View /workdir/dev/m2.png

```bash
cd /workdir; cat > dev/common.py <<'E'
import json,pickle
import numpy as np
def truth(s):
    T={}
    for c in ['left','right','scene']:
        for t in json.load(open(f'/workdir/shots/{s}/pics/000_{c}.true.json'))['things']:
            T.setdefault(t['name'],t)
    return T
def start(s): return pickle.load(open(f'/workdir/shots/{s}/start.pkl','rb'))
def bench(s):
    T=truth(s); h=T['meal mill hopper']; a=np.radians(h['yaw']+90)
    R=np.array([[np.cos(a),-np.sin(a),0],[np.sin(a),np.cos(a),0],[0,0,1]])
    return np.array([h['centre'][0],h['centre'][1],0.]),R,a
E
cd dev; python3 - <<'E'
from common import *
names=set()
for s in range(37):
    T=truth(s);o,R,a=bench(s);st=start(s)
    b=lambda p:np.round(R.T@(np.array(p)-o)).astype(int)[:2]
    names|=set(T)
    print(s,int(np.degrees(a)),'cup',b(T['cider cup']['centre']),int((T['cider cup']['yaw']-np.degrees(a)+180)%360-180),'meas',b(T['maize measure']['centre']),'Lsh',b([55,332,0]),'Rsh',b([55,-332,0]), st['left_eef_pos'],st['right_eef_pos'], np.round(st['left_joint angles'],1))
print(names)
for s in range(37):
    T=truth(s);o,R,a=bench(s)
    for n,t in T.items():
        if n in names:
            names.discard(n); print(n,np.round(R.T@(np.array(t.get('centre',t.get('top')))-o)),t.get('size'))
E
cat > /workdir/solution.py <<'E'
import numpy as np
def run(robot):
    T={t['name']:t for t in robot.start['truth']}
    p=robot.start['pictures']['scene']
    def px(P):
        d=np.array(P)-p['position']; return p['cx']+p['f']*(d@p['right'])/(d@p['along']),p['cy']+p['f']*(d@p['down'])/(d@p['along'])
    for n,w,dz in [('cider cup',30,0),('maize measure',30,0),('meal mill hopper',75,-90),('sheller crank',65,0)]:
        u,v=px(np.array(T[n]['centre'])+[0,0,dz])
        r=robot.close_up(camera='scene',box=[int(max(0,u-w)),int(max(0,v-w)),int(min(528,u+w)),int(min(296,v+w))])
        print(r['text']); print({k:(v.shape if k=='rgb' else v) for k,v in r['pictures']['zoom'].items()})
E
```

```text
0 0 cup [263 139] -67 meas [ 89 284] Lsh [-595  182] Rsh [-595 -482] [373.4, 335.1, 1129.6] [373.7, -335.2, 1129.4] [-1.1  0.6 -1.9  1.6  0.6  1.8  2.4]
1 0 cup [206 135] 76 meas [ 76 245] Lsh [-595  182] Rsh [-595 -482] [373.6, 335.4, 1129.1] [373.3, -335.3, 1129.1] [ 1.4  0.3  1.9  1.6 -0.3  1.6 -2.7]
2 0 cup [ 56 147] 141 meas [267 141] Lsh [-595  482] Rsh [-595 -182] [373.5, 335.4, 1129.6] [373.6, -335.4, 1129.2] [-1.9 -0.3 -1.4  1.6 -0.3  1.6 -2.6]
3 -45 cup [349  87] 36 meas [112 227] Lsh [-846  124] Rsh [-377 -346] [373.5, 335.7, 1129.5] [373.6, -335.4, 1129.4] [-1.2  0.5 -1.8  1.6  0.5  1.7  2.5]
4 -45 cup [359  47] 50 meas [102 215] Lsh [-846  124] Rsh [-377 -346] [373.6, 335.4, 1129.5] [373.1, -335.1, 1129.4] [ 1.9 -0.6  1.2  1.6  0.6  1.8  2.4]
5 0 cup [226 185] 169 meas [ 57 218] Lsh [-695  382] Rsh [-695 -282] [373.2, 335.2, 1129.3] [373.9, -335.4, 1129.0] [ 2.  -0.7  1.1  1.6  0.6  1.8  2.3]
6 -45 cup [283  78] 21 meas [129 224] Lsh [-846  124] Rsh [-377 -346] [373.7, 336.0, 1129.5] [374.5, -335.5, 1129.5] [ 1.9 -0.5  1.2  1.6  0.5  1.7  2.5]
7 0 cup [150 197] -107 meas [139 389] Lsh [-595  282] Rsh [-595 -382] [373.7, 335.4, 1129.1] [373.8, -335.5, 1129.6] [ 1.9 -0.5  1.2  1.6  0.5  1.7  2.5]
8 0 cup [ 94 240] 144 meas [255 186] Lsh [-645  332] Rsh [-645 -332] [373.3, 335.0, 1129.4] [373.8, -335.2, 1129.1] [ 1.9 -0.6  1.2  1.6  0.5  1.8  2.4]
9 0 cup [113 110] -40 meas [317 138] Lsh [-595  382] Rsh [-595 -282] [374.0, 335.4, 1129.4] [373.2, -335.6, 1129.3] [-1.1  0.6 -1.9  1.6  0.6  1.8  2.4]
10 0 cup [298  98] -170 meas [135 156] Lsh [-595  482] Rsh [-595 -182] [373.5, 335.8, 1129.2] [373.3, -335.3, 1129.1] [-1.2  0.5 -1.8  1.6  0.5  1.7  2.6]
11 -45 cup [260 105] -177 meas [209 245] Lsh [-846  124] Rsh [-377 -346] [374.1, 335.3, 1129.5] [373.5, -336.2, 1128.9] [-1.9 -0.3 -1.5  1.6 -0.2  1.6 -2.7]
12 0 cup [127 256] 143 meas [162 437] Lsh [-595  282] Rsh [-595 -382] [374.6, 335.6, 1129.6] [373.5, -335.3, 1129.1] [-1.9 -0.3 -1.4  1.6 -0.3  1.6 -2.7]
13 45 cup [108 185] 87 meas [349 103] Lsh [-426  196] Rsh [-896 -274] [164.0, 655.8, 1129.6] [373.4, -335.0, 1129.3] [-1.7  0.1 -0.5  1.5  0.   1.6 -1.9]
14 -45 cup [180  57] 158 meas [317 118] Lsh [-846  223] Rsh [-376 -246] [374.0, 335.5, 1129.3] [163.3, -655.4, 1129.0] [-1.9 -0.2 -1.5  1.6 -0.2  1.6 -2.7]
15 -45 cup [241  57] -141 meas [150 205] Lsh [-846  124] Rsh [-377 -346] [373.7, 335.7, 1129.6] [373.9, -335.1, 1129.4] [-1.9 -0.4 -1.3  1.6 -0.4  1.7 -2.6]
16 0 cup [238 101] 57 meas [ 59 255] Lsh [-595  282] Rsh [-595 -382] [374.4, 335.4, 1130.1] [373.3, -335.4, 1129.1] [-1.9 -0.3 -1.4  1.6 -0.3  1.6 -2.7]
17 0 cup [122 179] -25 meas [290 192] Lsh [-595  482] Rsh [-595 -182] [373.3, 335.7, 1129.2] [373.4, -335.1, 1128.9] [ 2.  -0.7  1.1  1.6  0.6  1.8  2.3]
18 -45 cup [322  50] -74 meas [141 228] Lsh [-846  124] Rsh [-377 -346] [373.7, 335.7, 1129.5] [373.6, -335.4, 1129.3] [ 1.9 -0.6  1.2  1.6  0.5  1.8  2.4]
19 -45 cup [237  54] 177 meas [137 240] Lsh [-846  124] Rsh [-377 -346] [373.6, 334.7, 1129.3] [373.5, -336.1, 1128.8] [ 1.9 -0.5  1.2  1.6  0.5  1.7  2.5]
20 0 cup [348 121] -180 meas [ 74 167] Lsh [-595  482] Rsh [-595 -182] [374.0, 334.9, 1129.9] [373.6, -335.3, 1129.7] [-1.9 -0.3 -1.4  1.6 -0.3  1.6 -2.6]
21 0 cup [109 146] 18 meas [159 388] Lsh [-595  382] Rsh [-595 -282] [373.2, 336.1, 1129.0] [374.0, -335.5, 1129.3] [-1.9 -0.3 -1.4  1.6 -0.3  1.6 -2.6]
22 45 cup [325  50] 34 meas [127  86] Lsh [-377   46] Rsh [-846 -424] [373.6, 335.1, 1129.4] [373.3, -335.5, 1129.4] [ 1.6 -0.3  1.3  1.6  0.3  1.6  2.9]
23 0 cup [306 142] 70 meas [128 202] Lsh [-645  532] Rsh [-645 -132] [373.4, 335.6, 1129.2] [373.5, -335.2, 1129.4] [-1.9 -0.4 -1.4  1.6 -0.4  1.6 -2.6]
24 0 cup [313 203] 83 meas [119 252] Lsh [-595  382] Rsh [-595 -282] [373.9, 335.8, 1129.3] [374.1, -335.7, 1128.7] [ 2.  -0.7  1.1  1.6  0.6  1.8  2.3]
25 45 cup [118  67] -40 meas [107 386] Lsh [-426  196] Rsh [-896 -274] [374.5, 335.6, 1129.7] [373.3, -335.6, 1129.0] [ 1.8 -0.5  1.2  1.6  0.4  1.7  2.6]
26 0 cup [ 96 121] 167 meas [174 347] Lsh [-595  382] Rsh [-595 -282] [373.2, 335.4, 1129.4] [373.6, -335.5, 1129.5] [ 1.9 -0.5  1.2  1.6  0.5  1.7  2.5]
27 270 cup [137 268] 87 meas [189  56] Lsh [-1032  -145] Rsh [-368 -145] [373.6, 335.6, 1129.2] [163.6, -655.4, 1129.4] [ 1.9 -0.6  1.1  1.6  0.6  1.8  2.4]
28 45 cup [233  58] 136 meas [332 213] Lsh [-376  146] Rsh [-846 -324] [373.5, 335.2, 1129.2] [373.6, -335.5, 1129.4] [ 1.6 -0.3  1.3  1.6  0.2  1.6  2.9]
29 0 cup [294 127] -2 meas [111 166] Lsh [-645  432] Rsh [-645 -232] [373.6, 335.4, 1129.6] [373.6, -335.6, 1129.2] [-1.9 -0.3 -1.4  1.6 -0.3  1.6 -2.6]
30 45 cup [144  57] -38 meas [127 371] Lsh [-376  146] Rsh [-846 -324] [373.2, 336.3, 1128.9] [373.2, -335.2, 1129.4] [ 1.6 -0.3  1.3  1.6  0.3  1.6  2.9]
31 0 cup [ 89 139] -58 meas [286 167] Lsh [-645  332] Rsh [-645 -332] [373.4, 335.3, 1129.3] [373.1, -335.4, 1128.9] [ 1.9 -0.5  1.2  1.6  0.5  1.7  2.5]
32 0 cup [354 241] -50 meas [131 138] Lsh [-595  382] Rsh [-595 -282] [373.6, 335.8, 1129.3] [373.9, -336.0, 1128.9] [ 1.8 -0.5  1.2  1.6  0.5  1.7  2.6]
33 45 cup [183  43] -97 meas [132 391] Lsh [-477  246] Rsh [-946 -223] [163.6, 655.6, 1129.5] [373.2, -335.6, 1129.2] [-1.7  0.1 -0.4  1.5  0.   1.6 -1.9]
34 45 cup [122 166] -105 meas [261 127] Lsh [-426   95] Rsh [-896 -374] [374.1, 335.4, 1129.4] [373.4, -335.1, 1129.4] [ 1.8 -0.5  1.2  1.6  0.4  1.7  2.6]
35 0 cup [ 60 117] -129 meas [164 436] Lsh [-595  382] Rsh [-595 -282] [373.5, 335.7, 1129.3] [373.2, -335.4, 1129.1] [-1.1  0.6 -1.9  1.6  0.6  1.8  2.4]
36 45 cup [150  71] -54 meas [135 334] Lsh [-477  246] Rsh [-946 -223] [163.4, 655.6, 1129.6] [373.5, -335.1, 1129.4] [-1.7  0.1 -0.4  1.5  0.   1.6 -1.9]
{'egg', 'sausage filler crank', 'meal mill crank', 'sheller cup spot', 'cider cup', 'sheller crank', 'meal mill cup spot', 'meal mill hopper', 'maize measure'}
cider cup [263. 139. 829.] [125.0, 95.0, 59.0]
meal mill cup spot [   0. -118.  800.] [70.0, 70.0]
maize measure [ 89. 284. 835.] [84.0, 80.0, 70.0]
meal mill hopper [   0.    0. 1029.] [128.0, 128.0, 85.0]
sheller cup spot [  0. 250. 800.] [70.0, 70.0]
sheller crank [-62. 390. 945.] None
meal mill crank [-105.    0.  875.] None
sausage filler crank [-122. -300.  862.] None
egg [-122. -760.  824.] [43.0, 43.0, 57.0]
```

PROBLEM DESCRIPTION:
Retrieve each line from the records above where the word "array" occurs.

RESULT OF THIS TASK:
    R=np.array([[np.cos(a),-np.sin(a),0],[np.sin(a),np.cos(a),0],[0,0,1]])
    return np.array([h['centre'][0],h['centre'][1],0.]),R,a
    b=lambda p:np.round(R.T@(np.array(p)-o)).astype(int)[:2]
            names.discard(n); print(n,np.round(R.T@(np.array(t.get('centre',t.get('top')))-o)),t.get('size'))
        d=np.array(P)-p['position']; return p['cx']+p['f']*(d@p['right'])/(d@p['along']),p['cy']+p['f']*(d@p['down'])/(d@p['along'])
        u,v=px(np.array(T[n]['centre'])+[0,0,dz])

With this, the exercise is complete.